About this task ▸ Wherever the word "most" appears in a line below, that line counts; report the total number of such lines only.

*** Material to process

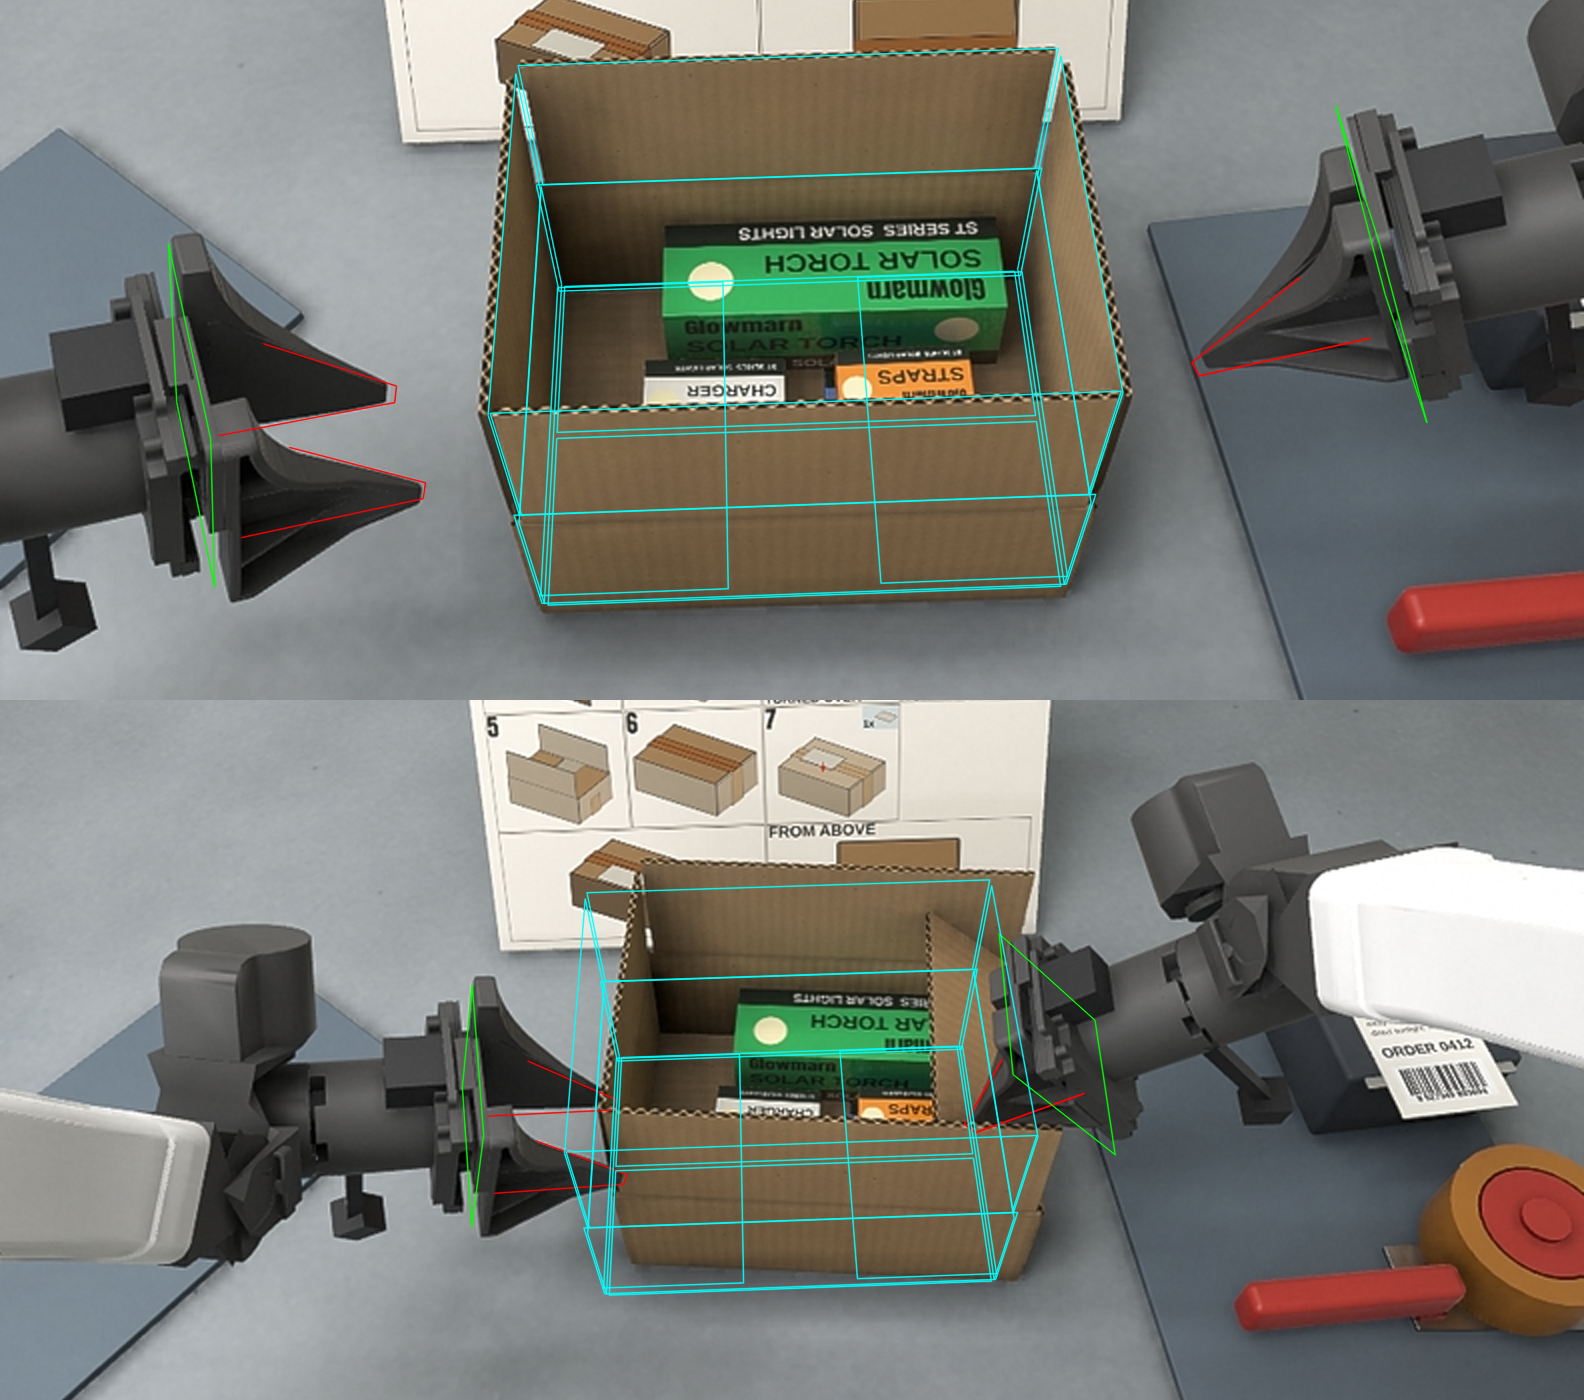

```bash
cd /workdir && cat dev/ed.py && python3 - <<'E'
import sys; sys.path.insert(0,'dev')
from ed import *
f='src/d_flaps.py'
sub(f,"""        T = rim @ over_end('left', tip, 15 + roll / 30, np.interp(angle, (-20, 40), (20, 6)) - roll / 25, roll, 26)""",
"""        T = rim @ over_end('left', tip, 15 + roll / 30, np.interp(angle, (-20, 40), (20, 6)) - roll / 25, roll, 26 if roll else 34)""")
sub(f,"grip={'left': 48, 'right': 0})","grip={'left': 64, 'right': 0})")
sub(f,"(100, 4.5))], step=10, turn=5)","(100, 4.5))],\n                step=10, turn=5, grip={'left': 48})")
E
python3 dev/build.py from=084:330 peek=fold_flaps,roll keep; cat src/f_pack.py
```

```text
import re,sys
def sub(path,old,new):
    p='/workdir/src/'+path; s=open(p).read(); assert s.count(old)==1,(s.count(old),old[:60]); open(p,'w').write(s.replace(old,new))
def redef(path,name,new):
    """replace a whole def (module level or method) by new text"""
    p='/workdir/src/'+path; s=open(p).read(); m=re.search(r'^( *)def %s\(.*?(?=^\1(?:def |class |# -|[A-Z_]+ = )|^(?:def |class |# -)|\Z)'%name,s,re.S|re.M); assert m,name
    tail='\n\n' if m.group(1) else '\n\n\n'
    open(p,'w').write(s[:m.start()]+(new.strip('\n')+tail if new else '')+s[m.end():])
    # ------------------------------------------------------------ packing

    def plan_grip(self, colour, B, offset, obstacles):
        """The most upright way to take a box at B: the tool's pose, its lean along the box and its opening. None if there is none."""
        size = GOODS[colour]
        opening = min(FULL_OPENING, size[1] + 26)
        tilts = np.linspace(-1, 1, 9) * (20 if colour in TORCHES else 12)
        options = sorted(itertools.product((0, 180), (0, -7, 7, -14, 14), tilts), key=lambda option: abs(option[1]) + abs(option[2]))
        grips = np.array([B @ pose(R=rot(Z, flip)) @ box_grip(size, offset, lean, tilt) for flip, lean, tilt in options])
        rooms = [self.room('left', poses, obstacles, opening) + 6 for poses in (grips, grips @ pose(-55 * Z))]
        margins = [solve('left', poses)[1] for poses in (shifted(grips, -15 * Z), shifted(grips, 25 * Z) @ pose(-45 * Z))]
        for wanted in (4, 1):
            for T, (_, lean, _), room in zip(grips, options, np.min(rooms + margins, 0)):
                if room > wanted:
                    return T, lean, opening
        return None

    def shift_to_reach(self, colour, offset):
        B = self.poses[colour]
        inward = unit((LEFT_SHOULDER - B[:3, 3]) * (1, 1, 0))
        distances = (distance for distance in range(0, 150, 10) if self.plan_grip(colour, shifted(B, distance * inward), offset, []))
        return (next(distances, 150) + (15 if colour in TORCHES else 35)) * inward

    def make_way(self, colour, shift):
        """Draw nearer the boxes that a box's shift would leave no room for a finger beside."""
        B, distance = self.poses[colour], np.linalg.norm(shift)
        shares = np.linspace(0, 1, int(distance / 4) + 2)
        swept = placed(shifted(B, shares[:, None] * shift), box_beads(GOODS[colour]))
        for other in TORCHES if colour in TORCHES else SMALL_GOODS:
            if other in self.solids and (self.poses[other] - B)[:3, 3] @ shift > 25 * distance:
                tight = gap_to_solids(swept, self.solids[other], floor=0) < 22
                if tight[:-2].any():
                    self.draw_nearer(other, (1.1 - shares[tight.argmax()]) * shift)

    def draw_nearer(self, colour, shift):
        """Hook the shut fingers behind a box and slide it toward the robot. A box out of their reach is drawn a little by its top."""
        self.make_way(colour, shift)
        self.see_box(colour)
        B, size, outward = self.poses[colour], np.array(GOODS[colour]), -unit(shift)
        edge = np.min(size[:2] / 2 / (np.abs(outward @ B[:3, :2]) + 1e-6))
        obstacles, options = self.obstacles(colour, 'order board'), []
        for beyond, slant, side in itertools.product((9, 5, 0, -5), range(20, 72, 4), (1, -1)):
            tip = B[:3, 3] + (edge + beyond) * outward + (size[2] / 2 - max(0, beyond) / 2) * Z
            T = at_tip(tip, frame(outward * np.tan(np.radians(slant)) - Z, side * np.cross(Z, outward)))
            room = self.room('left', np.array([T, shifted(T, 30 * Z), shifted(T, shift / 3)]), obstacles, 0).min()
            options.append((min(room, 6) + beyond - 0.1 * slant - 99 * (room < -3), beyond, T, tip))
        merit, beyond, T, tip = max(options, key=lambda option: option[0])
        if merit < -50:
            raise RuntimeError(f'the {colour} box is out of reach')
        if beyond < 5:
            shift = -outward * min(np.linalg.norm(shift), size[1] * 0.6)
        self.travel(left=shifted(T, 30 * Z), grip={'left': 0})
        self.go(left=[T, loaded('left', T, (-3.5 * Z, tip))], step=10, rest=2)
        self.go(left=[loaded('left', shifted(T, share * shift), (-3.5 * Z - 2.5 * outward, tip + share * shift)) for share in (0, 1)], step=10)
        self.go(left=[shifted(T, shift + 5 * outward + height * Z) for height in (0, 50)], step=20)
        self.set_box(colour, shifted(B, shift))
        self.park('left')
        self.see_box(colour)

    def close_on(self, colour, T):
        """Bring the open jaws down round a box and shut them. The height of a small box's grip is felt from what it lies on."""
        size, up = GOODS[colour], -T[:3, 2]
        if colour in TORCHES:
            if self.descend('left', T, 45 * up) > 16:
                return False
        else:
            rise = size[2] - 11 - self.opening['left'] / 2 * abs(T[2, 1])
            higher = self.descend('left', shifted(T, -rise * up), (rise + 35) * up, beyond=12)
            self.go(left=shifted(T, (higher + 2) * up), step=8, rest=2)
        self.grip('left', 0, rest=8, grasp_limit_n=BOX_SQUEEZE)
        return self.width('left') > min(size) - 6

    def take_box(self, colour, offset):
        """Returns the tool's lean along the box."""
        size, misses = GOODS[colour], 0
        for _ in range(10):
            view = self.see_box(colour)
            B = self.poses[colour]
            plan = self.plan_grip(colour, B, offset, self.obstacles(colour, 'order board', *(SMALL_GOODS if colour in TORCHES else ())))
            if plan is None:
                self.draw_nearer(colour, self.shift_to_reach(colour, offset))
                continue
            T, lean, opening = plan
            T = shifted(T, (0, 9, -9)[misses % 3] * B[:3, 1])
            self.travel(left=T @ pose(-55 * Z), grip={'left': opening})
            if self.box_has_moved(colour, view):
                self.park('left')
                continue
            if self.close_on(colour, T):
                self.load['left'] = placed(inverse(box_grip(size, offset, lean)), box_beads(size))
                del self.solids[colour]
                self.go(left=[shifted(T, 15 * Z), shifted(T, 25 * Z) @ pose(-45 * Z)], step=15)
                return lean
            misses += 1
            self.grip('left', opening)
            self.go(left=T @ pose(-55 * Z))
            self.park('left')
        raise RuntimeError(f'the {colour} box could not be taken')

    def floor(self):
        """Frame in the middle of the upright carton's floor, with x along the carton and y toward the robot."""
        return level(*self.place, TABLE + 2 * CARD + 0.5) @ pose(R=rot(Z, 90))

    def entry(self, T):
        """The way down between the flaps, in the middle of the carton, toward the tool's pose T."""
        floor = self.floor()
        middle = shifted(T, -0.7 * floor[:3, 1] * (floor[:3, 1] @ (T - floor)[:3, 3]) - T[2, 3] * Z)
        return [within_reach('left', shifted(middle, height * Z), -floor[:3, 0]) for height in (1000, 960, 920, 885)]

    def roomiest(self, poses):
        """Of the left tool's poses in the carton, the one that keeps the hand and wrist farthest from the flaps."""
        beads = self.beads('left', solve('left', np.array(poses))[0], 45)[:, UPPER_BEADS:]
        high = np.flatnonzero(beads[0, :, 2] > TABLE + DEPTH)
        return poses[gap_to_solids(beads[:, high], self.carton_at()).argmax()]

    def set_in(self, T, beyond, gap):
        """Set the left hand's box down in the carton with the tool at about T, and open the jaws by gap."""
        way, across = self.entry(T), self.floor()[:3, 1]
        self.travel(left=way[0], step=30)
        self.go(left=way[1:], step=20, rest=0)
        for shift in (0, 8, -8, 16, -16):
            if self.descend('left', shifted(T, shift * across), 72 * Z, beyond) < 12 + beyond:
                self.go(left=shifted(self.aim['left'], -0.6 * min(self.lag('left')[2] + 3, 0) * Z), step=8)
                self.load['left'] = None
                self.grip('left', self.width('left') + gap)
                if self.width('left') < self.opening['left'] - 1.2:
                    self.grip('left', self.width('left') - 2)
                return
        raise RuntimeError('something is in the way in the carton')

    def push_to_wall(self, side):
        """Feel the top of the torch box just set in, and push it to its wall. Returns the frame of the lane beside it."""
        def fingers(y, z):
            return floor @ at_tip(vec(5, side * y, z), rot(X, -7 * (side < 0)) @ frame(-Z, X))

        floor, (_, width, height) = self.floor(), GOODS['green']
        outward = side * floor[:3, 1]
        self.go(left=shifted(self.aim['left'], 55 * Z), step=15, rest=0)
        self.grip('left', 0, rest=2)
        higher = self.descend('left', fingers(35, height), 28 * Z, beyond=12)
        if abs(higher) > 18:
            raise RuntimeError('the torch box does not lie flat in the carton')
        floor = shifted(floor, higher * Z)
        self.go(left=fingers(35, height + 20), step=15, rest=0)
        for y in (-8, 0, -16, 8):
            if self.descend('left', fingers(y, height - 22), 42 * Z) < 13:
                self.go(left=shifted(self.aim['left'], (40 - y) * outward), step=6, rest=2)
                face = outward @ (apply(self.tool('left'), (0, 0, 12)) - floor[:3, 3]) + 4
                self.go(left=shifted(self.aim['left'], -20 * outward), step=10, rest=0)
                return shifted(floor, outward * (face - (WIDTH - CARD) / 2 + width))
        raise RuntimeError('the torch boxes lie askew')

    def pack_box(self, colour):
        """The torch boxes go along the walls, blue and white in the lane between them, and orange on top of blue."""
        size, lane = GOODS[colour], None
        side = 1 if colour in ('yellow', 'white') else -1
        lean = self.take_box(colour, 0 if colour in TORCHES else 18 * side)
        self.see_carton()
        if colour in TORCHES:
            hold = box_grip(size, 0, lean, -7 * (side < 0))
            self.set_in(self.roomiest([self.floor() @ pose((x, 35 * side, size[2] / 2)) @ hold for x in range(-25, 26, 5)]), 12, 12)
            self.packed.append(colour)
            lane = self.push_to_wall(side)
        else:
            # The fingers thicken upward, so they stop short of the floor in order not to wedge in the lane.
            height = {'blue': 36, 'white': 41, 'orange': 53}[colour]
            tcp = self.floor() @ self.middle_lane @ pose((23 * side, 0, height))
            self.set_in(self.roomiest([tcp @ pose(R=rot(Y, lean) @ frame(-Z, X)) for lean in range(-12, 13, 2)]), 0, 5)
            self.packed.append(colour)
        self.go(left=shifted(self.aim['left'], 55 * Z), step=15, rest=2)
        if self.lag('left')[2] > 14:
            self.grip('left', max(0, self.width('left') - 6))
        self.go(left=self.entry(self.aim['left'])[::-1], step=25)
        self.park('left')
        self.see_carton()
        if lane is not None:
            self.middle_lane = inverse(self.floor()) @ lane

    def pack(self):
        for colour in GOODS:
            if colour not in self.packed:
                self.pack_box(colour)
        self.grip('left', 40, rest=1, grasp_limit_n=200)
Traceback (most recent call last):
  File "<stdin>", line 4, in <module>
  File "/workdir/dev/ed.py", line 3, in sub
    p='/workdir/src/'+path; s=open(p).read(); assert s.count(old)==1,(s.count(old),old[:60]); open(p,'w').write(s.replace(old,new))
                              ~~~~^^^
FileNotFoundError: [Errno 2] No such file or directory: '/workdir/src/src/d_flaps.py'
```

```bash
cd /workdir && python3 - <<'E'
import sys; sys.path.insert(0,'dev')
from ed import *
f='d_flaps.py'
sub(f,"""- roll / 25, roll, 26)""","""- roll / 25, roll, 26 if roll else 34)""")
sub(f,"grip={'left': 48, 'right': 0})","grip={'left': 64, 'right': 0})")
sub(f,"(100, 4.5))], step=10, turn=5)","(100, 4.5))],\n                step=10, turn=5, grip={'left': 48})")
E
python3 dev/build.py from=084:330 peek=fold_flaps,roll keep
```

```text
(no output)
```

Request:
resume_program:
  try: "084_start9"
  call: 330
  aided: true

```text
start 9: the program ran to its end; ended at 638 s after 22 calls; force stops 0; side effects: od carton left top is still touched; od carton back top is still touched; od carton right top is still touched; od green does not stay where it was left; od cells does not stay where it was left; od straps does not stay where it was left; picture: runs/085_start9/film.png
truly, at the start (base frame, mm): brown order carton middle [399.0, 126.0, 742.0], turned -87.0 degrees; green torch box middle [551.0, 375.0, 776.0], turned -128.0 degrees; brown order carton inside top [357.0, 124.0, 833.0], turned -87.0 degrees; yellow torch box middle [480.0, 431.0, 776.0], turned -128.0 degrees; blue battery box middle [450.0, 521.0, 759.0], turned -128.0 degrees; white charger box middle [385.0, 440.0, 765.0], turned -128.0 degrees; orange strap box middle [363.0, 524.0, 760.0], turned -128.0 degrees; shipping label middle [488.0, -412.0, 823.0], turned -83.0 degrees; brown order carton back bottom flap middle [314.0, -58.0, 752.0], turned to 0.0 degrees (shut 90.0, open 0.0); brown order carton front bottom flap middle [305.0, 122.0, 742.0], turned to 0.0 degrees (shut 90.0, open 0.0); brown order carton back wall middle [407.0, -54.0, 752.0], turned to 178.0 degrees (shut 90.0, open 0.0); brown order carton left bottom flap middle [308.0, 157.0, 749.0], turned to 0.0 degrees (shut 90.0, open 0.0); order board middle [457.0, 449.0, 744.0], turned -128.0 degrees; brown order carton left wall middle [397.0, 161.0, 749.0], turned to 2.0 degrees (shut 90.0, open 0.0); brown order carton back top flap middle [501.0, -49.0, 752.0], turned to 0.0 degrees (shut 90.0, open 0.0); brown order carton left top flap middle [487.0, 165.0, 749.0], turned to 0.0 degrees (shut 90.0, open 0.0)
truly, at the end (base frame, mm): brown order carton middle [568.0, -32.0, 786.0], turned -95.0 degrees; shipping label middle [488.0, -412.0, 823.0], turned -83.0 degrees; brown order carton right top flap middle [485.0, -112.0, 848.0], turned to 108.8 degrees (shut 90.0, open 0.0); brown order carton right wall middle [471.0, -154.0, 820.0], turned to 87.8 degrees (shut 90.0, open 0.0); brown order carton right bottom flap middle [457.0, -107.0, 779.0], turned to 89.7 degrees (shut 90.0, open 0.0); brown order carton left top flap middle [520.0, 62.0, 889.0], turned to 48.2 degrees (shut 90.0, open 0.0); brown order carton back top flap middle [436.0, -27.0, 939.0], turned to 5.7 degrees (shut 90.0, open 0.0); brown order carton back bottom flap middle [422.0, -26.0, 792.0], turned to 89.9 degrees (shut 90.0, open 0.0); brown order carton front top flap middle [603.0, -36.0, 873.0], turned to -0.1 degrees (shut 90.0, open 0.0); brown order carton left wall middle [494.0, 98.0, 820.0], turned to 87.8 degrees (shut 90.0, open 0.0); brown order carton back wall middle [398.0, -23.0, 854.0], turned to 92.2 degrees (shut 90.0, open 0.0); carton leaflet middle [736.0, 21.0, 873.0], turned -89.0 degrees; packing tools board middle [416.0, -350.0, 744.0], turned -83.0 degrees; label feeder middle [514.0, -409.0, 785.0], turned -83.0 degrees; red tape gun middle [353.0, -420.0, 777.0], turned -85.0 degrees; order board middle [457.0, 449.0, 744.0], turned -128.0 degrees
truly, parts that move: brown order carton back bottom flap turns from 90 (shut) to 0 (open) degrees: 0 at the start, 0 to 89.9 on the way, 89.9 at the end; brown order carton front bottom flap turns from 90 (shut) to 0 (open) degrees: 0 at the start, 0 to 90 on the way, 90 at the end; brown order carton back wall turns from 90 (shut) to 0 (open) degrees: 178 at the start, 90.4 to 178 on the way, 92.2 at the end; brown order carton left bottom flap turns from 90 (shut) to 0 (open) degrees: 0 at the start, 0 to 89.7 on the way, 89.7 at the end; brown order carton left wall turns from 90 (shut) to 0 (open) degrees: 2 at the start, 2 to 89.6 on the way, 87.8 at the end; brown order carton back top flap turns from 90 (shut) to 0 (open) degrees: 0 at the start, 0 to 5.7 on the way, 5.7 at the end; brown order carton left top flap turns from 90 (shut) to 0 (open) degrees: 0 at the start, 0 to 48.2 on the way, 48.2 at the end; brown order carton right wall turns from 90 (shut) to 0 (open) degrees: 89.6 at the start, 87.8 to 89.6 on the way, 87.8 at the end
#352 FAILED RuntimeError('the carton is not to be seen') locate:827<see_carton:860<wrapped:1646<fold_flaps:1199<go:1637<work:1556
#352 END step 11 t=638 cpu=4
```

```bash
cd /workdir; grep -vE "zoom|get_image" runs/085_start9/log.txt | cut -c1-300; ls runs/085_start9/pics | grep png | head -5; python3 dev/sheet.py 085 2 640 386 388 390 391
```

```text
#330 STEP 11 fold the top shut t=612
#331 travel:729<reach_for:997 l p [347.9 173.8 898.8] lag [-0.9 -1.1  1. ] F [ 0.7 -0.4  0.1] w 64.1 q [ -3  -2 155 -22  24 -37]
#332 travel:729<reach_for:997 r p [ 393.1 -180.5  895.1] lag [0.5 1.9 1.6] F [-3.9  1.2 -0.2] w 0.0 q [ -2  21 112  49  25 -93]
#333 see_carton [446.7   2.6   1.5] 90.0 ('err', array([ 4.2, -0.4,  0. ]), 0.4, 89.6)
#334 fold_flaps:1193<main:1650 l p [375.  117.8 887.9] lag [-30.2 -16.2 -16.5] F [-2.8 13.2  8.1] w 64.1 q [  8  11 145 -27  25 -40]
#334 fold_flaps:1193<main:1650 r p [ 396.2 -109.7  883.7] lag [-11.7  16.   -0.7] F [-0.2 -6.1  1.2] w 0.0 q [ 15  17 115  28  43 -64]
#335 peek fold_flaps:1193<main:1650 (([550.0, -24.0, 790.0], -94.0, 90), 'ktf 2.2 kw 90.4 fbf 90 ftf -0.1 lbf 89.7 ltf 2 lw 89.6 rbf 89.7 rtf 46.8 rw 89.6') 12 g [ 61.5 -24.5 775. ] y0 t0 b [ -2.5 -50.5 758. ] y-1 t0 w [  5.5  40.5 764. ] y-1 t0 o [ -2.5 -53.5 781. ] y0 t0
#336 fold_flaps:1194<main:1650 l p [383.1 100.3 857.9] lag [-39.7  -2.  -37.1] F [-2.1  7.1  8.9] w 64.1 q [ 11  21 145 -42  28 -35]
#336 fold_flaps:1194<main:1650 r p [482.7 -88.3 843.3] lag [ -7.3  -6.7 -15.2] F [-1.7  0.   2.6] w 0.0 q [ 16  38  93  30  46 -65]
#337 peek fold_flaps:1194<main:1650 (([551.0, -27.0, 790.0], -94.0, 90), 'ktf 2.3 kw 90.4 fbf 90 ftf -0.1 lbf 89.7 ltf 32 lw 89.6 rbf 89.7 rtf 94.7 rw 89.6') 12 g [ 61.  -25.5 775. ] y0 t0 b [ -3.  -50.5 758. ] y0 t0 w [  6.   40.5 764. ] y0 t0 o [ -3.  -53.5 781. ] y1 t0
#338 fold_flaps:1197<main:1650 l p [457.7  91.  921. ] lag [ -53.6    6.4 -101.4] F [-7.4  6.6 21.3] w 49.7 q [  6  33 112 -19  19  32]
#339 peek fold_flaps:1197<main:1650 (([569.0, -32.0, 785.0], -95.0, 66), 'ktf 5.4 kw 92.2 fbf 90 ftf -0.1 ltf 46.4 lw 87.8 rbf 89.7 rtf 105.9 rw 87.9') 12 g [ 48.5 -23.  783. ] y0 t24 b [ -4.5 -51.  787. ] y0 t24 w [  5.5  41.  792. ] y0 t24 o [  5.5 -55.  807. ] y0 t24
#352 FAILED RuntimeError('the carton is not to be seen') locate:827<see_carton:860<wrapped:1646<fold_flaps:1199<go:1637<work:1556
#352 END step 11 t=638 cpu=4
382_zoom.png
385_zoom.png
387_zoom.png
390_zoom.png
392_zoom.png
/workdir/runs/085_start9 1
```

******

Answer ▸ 2